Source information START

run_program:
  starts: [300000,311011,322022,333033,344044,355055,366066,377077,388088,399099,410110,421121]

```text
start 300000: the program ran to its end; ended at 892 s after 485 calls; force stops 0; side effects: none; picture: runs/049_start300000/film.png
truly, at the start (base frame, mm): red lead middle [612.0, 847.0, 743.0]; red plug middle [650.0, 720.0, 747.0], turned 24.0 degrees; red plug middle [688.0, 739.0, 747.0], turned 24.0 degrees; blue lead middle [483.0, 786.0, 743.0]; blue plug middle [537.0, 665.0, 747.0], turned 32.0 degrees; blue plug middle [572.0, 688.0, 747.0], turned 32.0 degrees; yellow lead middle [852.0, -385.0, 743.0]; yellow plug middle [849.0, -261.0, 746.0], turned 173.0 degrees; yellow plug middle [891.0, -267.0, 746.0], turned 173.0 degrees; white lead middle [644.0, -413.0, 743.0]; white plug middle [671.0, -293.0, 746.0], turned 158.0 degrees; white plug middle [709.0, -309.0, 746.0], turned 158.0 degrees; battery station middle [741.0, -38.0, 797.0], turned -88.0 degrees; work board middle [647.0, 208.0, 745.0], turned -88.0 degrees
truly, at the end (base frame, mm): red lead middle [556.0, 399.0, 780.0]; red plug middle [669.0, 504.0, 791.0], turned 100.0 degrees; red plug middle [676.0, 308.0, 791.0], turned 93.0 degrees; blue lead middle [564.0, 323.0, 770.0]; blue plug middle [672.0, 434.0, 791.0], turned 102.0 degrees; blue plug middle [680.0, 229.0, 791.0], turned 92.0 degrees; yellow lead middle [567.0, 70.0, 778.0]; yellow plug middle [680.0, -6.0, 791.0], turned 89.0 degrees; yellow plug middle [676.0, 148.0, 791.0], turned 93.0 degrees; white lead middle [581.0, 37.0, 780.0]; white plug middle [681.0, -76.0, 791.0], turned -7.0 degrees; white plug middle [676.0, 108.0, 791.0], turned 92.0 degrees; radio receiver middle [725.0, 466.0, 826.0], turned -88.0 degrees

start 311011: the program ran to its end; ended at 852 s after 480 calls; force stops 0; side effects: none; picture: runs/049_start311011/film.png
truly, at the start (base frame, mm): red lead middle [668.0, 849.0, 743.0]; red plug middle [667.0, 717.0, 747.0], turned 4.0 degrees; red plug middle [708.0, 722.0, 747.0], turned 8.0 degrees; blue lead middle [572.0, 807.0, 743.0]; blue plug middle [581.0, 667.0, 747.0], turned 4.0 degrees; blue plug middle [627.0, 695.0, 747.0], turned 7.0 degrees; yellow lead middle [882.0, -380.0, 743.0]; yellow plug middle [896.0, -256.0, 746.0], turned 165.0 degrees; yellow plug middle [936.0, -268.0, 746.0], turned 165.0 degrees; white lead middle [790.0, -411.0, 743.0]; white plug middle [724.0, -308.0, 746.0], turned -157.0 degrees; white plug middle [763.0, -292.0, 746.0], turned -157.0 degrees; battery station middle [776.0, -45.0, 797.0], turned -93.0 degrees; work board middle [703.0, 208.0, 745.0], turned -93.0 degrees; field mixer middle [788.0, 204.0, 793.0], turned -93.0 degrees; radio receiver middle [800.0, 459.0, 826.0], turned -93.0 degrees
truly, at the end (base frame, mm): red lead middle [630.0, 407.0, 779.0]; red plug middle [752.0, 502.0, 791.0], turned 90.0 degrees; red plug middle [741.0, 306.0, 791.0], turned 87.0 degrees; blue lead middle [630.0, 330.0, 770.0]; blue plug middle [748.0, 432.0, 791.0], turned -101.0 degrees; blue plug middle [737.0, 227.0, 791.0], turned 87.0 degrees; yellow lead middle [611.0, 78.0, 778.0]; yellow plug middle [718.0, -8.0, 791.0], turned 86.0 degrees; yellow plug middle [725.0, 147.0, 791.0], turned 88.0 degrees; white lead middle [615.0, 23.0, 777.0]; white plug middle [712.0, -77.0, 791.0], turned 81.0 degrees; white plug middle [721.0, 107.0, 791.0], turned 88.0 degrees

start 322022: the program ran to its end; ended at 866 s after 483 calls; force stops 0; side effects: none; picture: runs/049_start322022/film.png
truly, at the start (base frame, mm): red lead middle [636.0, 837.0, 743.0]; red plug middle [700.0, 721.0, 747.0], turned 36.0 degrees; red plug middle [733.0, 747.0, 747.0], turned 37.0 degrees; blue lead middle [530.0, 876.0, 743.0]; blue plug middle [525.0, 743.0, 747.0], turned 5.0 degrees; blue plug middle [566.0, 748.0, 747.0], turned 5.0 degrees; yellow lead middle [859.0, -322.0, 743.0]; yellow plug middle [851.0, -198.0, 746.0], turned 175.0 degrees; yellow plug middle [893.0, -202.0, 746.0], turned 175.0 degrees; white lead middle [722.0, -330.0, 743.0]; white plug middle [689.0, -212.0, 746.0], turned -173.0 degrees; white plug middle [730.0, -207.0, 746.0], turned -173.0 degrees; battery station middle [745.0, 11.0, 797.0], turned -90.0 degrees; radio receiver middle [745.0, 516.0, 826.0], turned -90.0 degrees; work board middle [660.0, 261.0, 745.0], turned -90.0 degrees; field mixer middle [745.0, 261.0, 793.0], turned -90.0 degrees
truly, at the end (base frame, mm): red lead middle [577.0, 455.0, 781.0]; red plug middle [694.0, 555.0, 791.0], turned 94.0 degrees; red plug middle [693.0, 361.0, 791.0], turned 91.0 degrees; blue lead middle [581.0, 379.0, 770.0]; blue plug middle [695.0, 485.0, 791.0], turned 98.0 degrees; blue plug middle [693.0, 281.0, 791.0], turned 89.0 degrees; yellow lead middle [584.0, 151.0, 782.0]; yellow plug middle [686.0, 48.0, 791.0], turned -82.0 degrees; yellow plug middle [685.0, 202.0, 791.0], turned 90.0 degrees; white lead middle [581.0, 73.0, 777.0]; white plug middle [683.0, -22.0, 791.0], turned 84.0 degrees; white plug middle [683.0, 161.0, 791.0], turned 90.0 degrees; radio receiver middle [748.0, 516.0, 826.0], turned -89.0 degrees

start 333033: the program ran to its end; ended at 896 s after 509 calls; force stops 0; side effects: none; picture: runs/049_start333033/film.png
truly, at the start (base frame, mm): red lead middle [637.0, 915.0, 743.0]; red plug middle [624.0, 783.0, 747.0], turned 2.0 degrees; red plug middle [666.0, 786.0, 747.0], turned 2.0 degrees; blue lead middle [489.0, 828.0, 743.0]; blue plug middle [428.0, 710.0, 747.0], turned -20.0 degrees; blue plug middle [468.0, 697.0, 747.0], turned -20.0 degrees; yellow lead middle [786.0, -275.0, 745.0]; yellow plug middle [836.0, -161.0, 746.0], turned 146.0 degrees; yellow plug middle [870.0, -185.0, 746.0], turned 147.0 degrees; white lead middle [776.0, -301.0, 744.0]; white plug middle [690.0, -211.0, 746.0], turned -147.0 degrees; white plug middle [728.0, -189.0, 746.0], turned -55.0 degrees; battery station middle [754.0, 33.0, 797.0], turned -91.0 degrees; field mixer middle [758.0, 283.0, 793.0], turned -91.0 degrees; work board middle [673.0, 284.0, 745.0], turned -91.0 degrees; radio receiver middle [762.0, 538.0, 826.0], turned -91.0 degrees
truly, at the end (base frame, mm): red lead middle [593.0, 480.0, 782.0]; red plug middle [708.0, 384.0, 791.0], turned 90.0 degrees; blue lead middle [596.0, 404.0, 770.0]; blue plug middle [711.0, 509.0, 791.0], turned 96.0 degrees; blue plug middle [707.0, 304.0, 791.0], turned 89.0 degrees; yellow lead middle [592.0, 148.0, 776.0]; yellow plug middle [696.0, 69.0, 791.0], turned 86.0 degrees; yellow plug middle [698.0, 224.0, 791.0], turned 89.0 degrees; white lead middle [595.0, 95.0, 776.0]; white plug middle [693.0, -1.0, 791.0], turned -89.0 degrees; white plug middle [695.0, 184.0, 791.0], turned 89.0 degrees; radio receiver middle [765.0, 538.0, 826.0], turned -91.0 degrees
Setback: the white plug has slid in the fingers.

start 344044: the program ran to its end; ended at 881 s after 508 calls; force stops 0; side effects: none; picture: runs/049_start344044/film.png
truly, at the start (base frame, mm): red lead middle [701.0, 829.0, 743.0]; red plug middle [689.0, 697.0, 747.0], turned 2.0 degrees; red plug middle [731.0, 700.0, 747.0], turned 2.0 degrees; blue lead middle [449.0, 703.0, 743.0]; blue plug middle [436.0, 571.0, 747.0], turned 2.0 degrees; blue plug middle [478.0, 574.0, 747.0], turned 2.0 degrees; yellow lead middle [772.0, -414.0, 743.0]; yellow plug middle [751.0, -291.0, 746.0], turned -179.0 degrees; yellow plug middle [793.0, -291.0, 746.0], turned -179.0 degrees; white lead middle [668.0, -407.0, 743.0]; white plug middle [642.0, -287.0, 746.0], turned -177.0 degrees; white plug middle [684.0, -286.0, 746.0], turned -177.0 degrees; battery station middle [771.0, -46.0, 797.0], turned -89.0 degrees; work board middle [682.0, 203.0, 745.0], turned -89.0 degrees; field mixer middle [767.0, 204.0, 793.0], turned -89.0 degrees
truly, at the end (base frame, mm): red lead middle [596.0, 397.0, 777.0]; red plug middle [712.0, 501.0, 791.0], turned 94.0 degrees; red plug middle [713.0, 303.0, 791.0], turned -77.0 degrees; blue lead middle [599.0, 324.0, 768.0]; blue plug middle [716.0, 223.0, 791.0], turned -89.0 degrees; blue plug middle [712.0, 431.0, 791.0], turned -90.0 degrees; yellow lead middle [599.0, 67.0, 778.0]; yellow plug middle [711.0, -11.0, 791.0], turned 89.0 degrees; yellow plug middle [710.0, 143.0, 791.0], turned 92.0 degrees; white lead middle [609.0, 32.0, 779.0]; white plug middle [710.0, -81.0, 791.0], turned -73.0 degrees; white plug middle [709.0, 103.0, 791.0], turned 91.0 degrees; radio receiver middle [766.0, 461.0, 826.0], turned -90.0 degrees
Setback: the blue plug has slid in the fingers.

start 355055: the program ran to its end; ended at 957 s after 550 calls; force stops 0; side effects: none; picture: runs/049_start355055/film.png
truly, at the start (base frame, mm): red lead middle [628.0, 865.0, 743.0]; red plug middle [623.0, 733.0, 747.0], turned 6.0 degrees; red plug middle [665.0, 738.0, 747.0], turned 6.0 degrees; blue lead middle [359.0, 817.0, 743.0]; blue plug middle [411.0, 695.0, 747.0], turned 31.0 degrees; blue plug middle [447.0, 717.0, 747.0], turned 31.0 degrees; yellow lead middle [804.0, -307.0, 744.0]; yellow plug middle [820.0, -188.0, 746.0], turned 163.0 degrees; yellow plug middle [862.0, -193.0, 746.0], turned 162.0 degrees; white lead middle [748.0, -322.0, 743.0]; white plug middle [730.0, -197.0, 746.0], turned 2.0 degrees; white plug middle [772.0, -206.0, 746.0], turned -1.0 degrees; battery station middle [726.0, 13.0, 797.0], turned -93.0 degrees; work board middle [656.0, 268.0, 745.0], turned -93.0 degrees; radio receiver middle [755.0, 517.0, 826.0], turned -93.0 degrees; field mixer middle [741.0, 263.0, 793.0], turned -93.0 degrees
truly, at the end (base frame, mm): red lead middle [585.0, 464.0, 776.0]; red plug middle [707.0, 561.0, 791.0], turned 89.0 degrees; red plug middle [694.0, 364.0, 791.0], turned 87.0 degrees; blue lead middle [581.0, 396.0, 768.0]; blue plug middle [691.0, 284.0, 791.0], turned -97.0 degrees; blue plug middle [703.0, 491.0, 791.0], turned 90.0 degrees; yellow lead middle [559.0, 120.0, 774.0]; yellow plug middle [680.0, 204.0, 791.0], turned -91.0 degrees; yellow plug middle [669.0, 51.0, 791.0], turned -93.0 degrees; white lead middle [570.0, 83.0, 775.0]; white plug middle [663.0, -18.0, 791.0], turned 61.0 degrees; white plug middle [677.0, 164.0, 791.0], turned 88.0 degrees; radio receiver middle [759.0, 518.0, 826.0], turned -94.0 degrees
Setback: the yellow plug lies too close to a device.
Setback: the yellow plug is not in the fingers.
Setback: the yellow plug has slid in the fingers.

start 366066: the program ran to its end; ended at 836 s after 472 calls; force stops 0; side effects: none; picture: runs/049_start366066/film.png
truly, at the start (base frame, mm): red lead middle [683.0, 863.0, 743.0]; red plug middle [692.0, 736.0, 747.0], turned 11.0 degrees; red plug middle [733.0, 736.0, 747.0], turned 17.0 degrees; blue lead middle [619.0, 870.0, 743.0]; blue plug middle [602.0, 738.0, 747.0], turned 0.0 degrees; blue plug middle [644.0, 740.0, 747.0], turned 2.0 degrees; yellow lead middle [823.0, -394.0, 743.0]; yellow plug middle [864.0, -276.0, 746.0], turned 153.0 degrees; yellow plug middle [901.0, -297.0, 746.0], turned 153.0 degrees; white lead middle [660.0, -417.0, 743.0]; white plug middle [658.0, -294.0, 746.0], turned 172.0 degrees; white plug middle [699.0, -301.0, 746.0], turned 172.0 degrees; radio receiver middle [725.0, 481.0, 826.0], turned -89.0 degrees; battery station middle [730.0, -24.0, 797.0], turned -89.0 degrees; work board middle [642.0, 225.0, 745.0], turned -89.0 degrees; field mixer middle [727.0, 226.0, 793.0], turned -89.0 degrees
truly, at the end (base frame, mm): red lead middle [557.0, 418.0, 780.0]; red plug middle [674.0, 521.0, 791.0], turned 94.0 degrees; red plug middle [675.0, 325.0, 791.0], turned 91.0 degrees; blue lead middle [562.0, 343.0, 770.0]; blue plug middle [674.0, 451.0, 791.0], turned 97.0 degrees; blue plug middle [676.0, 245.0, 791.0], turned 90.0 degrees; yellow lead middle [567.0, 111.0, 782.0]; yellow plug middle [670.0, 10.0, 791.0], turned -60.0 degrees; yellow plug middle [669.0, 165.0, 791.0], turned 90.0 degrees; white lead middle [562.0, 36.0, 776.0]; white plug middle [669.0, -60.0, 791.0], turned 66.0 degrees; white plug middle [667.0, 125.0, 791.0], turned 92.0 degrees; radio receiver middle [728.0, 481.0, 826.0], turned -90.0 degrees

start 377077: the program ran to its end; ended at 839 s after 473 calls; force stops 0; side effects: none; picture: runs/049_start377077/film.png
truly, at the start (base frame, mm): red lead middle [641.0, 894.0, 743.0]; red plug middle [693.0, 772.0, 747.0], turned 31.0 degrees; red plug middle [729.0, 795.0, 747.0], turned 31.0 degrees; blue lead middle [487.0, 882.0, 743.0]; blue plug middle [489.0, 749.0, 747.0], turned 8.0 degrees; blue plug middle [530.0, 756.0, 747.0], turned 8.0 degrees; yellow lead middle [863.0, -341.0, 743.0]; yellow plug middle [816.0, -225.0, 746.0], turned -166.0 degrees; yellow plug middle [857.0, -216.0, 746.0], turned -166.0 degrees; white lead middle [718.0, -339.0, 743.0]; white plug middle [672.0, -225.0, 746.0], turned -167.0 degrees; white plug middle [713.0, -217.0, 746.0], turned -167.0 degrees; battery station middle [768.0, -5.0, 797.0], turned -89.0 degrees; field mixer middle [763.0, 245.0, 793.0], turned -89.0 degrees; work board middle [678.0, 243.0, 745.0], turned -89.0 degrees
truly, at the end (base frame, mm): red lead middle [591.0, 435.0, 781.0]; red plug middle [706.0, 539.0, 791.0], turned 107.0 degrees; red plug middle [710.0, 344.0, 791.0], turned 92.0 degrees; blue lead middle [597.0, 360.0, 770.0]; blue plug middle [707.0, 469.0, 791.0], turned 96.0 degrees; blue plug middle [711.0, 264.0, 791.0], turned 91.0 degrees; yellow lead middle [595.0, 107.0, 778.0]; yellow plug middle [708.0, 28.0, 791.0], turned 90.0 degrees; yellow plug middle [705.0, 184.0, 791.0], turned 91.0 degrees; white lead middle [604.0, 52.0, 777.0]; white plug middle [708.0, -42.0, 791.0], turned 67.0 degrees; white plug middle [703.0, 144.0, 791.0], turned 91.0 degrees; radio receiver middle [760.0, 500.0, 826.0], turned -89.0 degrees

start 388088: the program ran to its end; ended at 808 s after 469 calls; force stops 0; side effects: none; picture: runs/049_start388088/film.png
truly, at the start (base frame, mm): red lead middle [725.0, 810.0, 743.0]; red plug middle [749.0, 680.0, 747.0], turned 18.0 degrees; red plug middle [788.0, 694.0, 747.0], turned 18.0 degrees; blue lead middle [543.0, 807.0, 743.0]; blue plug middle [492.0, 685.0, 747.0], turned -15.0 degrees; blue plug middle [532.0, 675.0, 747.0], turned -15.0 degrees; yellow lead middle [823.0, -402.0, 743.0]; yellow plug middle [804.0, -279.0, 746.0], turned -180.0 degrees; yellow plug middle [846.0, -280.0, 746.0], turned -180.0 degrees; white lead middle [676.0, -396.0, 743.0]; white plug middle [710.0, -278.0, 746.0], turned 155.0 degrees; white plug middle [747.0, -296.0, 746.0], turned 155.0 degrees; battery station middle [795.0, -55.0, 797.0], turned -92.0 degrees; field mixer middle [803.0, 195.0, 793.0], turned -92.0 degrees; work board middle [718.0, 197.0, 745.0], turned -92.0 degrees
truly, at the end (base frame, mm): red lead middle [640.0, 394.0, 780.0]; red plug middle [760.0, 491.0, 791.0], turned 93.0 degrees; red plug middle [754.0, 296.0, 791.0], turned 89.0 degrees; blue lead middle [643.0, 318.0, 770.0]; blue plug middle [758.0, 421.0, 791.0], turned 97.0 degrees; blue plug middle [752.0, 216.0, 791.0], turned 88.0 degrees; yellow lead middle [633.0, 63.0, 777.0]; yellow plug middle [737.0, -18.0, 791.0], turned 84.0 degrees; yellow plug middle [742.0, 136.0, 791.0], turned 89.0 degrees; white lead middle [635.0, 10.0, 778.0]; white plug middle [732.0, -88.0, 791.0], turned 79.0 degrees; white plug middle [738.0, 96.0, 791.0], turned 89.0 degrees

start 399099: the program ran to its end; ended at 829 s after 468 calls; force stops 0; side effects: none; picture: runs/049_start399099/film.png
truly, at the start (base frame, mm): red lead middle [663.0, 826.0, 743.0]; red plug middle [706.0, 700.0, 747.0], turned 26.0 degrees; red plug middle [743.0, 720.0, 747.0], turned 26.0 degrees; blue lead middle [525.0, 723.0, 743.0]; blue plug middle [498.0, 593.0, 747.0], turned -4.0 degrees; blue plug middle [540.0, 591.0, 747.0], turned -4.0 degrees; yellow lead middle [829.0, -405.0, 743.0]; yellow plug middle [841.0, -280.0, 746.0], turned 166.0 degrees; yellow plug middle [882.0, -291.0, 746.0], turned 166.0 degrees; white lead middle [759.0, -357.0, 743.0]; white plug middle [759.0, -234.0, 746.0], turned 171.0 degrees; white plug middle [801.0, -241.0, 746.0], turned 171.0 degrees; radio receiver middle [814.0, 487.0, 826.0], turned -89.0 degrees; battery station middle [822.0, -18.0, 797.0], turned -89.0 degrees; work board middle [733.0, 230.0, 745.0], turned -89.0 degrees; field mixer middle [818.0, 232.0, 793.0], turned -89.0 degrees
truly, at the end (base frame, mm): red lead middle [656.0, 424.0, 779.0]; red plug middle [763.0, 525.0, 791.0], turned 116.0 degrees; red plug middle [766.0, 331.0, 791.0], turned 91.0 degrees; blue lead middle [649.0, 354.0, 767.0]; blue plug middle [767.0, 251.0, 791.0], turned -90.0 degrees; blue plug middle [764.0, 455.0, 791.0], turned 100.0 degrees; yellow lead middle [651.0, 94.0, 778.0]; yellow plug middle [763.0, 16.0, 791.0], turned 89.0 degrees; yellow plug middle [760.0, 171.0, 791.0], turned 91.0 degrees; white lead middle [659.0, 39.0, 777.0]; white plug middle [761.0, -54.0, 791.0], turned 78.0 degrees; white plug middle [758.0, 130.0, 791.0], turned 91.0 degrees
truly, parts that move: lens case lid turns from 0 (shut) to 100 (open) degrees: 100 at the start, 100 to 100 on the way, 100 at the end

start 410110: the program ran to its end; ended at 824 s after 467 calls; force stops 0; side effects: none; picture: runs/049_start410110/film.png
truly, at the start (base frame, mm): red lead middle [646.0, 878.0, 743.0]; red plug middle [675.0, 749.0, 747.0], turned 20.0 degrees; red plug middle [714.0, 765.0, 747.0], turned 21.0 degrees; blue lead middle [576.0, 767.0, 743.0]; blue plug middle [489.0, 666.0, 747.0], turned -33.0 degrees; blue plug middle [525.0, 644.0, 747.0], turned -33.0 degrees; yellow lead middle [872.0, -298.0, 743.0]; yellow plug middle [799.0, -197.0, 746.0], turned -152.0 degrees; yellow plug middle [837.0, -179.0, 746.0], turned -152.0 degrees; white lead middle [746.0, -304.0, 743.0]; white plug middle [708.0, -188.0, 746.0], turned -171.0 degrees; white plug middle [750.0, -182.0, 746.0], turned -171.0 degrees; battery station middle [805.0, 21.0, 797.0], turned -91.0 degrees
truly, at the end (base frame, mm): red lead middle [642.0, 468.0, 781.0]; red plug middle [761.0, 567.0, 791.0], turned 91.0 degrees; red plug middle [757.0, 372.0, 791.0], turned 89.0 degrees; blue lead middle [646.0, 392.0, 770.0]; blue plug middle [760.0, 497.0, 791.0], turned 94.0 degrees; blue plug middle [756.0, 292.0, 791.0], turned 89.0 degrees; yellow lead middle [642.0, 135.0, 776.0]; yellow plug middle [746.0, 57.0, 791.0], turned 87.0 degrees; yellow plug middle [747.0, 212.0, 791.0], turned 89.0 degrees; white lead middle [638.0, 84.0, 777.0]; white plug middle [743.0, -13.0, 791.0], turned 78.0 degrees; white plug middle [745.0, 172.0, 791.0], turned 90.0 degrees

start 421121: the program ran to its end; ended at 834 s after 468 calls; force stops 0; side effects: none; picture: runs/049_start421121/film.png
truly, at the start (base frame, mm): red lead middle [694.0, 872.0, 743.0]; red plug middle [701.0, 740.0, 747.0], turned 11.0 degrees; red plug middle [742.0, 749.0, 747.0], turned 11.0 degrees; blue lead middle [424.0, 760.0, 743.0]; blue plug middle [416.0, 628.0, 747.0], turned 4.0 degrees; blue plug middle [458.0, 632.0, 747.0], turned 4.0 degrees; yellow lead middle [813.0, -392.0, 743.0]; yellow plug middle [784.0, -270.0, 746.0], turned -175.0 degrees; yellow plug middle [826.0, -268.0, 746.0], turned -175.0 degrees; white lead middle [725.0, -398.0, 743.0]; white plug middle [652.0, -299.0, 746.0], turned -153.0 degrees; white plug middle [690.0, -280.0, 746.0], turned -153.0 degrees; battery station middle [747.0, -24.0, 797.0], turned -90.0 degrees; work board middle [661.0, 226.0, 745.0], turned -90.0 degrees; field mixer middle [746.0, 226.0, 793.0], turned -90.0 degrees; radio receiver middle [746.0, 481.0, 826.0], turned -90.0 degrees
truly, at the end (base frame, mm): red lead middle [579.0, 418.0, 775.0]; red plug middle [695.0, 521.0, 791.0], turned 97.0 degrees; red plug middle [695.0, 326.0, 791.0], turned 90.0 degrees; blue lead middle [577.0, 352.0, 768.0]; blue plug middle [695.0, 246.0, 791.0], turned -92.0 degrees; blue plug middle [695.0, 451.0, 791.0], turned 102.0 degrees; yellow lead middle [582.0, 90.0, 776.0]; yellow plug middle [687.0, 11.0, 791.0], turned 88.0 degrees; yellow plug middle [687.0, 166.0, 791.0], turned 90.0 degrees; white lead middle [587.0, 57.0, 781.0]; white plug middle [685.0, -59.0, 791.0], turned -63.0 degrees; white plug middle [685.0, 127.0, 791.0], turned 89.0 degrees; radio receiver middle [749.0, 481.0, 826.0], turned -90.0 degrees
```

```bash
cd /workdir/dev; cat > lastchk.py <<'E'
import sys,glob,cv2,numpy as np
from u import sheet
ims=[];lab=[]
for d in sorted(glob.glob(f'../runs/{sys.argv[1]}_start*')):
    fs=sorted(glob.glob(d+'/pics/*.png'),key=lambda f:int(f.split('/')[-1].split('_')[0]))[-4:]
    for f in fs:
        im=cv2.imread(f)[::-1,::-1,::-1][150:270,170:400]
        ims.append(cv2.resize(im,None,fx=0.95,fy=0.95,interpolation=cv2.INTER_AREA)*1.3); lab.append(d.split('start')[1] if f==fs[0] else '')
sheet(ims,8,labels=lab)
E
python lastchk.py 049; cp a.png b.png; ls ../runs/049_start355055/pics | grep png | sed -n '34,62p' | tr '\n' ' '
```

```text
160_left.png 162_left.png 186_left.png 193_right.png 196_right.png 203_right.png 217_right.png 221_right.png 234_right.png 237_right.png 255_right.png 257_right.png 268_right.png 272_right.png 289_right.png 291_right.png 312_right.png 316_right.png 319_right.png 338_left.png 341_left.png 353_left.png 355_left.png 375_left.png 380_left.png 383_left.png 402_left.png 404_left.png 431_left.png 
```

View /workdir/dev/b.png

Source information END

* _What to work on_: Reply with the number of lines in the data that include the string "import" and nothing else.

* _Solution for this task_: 2